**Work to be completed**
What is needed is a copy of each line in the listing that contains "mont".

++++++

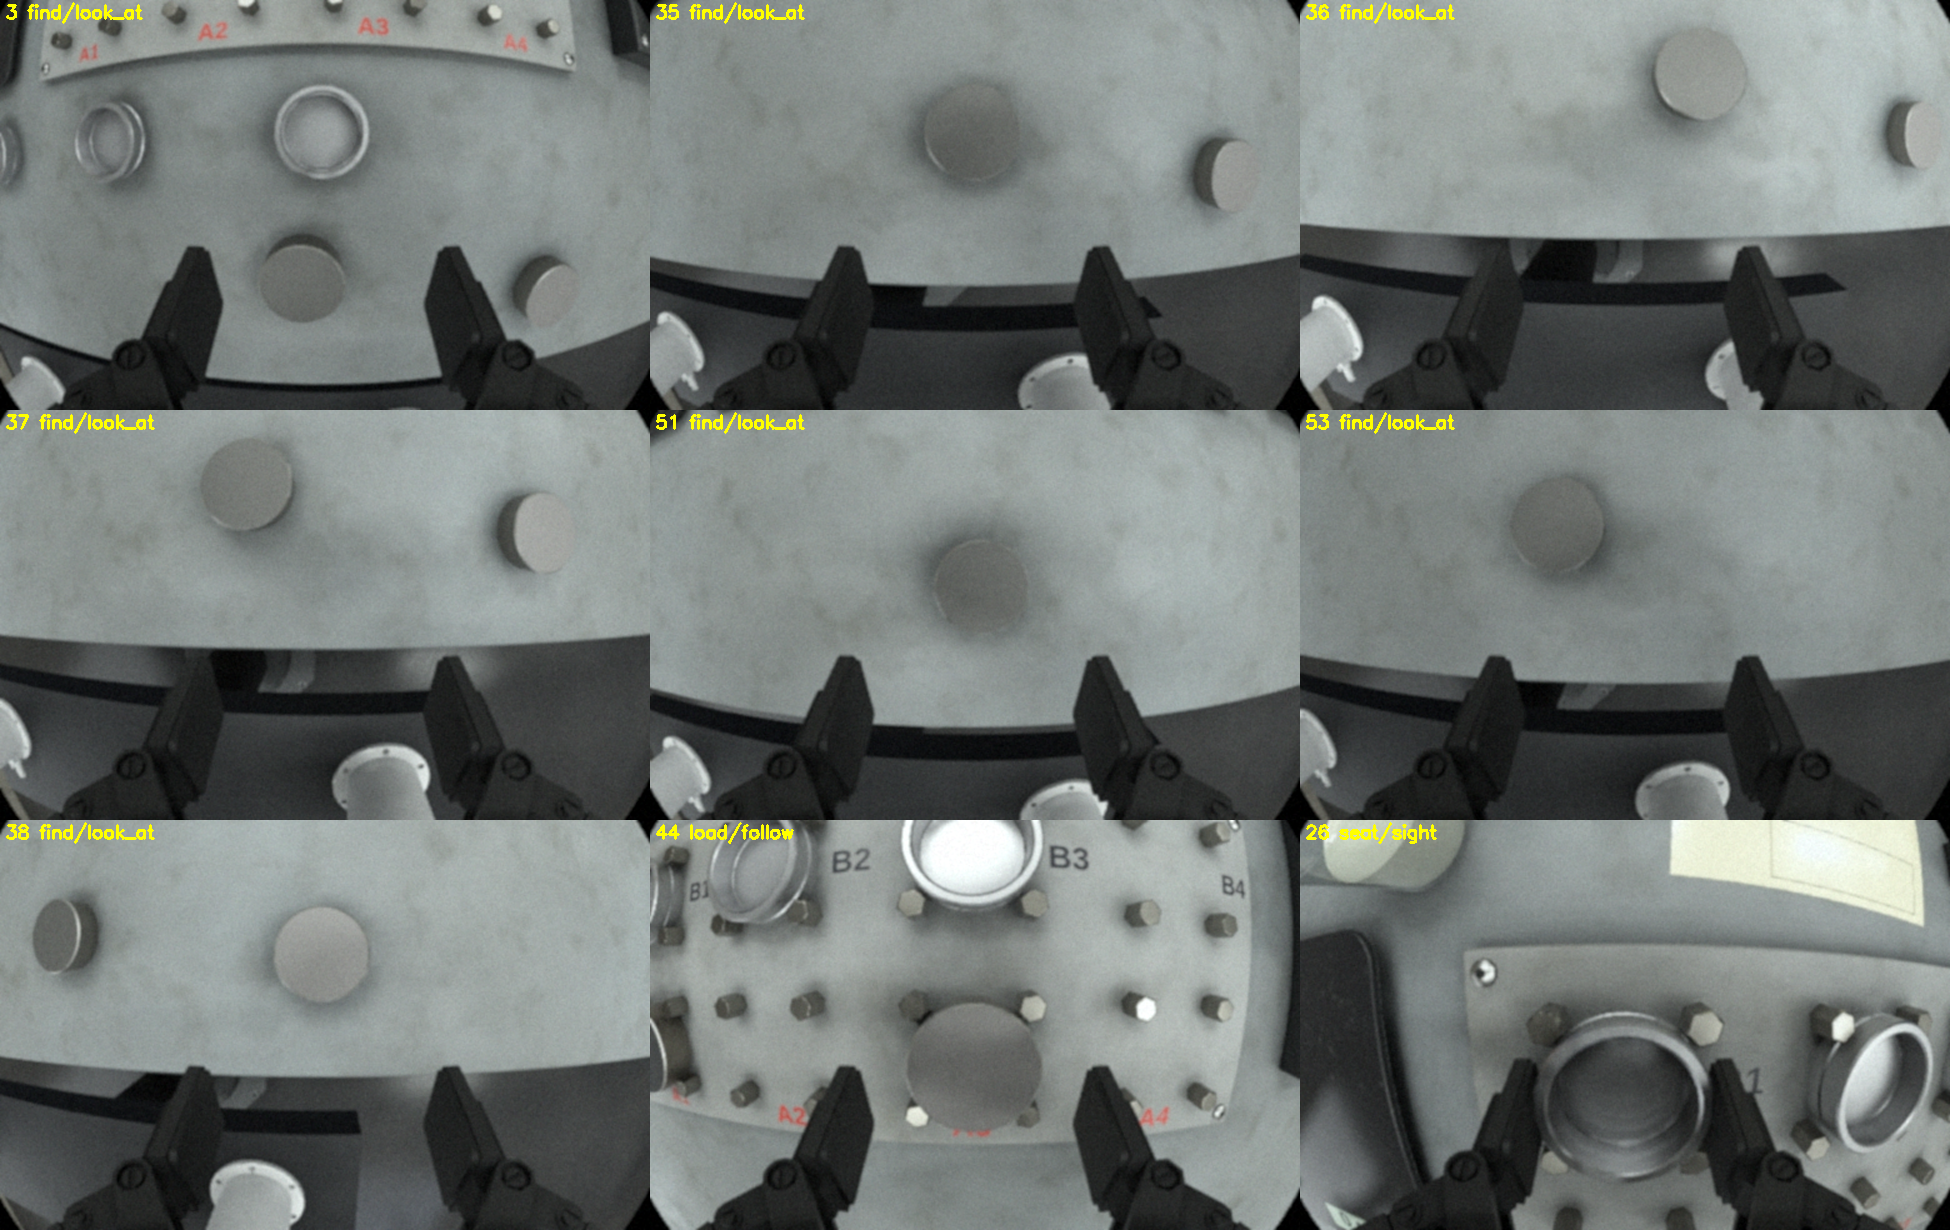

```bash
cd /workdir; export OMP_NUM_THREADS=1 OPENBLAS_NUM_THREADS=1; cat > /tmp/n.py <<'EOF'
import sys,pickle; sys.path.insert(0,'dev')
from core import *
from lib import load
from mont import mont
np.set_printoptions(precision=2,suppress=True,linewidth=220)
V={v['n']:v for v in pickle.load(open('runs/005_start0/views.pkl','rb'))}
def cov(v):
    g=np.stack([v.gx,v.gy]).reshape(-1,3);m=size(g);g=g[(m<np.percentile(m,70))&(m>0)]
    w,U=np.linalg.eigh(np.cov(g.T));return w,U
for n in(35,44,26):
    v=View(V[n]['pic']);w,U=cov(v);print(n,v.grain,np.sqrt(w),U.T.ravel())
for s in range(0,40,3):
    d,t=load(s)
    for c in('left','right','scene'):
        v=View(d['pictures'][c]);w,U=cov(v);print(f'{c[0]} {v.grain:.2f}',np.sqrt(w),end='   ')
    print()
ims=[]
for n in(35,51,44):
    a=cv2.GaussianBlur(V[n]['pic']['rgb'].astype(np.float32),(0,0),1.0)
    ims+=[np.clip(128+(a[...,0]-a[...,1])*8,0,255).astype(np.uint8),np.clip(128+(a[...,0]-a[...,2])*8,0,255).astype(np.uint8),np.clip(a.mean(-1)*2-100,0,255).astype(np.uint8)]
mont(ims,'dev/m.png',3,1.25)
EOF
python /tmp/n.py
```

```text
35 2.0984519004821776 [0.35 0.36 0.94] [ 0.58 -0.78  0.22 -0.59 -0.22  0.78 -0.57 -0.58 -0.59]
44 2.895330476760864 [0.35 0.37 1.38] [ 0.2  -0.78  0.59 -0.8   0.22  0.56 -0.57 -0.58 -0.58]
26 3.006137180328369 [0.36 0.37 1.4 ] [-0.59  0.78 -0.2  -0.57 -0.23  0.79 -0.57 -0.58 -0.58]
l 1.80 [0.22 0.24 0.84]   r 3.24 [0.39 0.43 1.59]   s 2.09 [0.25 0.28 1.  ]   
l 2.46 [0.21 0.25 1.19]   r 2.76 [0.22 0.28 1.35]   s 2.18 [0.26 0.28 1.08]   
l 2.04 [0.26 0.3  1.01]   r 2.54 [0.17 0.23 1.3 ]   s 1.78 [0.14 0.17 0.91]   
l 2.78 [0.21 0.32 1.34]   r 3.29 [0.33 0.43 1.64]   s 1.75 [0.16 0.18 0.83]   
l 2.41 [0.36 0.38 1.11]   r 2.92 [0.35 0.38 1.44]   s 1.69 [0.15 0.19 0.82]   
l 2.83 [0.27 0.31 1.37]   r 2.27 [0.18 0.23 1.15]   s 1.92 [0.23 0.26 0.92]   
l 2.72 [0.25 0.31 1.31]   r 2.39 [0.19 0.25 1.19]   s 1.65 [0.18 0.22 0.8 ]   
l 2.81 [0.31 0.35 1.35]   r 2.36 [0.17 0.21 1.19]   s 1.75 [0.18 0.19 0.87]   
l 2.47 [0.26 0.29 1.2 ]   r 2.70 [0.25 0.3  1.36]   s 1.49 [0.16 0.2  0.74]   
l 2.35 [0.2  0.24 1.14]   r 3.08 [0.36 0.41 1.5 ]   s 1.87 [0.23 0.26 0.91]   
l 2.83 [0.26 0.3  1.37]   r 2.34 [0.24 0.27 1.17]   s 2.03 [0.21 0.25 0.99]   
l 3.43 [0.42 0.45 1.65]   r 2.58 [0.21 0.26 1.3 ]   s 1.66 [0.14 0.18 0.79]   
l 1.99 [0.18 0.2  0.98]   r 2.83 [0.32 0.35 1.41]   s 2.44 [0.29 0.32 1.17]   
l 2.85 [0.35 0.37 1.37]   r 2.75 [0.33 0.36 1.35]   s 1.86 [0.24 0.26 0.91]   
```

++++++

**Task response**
from mont import mont
mont(ims,'dev/m.png',3,1.25)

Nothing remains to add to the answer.